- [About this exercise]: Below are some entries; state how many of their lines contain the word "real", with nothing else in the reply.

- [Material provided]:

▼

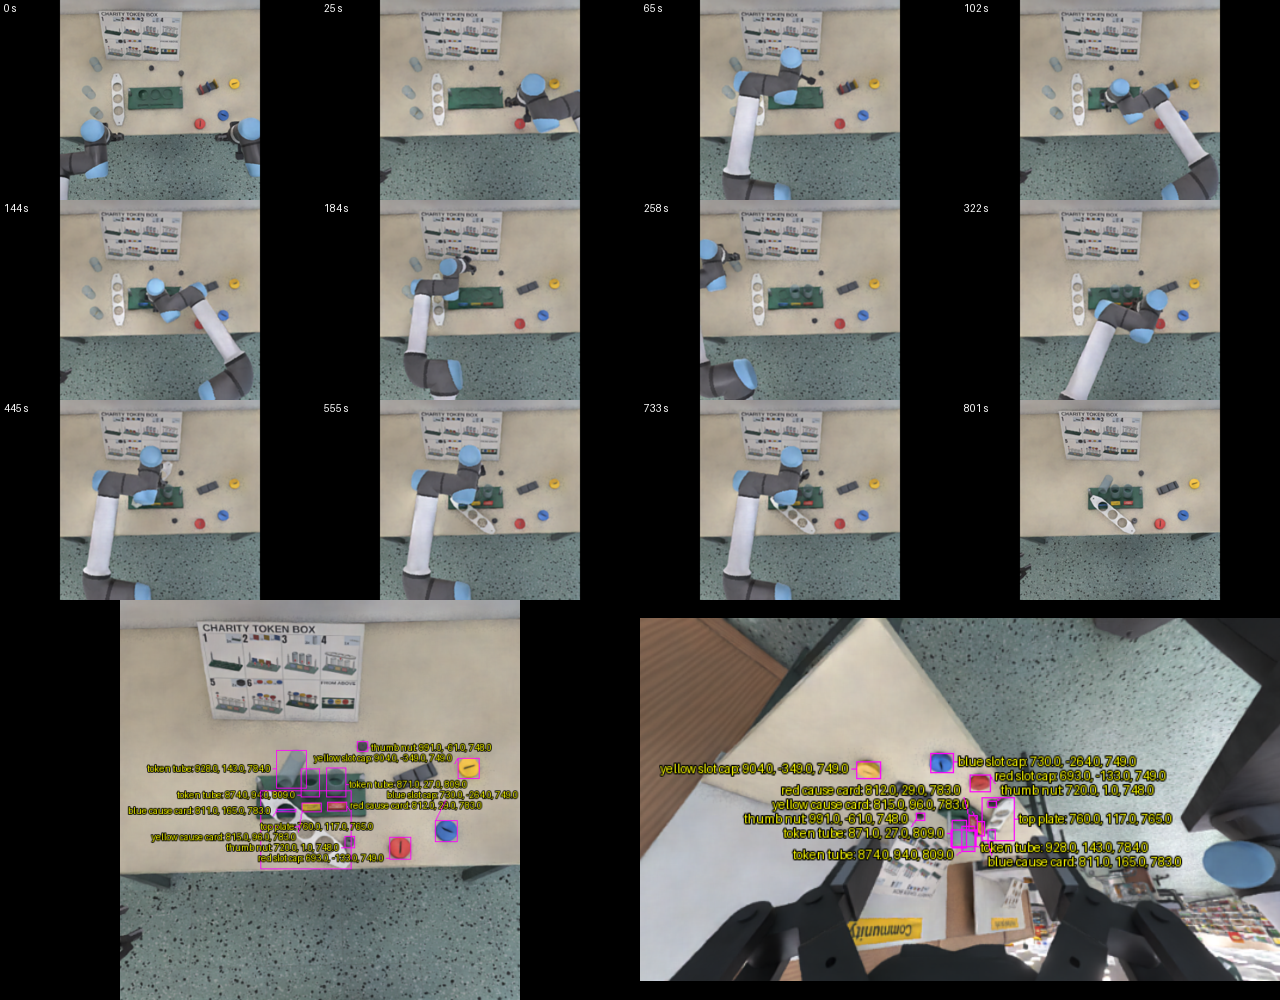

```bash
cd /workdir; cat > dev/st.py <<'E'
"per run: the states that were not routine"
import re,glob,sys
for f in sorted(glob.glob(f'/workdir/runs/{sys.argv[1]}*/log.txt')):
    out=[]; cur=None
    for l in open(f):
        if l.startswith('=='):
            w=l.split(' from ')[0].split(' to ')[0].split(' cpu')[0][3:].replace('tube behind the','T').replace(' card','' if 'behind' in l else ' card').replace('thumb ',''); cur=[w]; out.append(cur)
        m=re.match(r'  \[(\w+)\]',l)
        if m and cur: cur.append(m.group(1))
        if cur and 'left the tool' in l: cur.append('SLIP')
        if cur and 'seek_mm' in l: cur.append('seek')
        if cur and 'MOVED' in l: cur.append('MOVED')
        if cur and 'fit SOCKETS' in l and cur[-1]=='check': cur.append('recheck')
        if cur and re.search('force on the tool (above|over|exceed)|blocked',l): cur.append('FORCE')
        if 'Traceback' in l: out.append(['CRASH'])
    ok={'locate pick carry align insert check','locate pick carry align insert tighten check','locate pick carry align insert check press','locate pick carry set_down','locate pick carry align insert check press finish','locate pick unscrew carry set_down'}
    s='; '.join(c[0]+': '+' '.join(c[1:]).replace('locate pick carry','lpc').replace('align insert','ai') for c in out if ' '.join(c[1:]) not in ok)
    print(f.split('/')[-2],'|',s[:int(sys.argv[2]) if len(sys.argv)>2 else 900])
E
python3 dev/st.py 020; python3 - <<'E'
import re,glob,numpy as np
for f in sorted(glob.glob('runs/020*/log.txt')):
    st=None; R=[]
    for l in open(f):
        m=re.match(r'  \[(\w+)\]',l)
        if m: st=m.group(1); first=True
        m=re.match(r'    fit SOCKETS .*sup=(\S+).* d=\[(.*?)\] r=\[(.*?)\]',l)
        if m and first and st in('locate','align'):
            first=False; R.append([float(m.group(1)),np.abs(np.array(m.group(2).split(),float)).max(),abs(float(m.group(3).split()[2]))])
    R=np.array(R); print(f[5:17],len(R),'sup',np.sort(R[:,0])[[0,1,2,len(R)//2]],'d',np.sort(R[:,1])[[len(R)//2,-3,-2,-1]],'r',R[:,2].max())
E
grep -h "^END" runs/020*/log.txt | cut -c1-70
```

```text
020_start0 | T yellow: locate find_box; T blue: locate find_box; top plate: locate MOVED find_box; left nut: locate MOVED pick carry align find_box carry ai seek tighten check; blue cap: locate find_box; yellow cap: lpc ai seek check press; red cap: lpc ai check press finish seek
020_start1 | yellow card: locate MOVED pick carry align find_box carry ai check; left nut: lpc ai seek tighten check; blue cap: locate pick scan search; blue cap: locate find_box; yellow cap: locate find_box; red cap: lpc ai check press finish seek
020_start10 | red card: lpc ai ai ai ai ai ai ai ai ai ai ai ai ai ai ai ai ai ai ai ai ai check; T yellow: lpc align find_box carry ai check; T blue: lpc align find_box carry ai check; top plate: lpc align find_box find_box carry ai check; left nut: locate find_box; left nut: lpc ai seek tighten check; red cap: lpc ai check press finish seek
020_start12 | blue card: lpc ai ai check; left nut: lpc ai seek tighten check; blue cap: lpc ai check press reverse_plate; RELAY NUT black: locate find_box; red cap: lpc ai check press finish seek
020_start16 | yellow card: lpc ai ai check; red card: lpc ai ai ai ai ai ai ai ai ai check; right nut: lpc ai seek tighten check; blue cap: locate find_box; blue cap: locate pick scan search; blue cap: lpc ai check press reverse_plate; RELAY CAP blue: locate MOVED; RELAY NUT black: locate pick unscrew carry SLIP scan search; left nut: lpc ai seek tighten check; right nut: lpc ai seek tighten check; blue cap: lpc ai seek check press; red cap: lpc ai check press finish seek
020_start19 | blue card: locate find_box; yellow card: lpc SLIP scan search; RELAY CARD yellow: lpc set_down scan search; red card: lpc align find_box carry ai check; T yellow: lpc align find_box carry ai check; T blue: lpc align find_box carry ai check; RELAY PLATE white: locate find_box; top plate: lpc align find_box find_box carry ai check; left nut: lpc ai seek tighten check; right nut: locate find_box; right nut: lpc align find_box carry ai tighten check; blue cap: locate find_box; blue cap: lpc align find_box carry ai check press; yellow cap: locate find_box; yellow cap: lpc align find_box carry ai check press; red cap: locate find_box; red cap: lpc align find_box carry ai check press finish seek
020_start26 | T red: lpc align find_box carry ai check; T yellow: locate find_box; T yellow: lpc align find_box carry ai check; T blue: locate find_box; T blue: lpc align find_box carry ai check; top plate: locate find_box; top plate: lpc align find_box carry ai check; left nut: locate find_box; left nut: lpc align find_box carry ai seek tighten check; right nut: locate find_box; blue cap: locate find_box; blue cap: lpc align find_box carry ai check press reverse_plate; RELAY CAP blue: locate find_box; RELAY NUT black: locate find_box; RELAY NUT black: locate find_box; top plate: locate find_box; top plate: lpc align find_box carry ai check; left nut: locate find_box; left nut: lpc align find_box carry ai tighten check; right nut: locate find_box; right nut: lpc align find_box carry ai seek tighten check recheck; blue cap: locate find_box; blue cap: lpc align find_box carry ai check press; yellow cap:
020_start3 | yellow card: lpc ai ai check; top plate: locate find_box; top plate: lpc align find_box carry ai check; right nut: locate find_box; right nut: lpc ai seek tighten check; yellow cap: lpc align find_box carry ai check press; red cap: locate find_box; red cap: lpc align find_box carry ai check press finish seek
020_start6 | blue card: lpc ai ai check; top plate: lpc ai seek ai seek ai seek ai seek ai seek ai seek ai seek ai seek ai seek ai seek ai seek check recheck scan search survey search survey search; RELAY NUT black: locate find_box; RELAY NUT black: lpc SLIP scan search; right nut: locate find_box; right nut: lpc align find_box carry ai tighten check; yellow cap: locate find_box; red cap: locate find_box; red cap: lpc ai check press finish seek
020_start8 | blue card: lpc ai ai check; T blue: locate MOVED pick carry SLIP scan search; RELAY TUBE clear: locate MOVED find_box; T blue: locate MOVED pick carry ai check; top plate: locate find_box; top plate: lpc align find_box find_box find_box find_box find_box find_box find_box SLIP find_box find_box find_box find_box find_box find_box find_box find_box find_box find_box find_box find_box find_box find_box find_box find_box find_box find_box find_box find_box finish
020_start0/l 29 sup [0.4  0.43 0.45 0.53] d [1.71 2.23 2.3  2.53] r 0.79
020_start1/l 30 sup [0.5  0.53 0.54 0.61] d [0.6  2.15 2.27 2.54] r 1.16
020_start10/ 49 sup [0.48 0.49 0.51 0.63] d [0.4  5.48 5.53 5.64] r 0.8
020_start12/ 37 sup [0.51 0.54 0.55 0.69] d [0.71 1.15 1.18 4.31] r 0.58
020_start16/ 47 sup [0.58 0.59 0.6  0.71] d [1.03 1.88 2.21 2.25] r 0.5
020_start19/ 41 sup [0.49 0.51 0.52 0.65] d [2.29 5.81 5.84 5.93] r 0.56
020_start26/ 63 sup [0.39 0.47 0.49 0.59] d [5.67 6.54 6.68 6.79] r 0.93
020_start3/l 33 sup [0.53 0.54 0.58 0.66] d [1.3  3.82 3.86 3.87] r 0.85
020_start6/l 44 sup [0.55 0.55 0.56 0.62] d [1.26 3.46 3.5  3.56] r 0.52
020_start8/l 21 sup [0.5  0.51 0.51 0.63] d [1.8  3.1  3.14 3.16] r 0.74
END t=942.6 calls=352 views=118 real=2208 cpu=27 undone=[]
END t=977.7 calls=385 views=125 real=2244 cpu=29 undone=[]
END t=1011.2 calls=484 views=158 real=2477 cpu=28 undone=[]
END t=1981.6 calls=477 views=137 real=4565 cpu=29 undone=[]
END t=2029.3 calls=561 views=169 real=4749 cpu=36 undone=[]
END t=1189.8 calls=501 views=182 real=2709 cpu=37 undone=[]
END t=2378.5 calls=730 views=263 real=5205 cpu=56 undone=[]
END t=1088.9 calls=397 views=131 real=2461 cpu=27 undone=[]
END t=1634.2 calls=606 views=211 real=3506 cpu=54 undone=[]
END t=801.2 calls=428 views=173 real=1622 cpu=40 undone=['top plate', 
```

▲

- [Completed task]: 10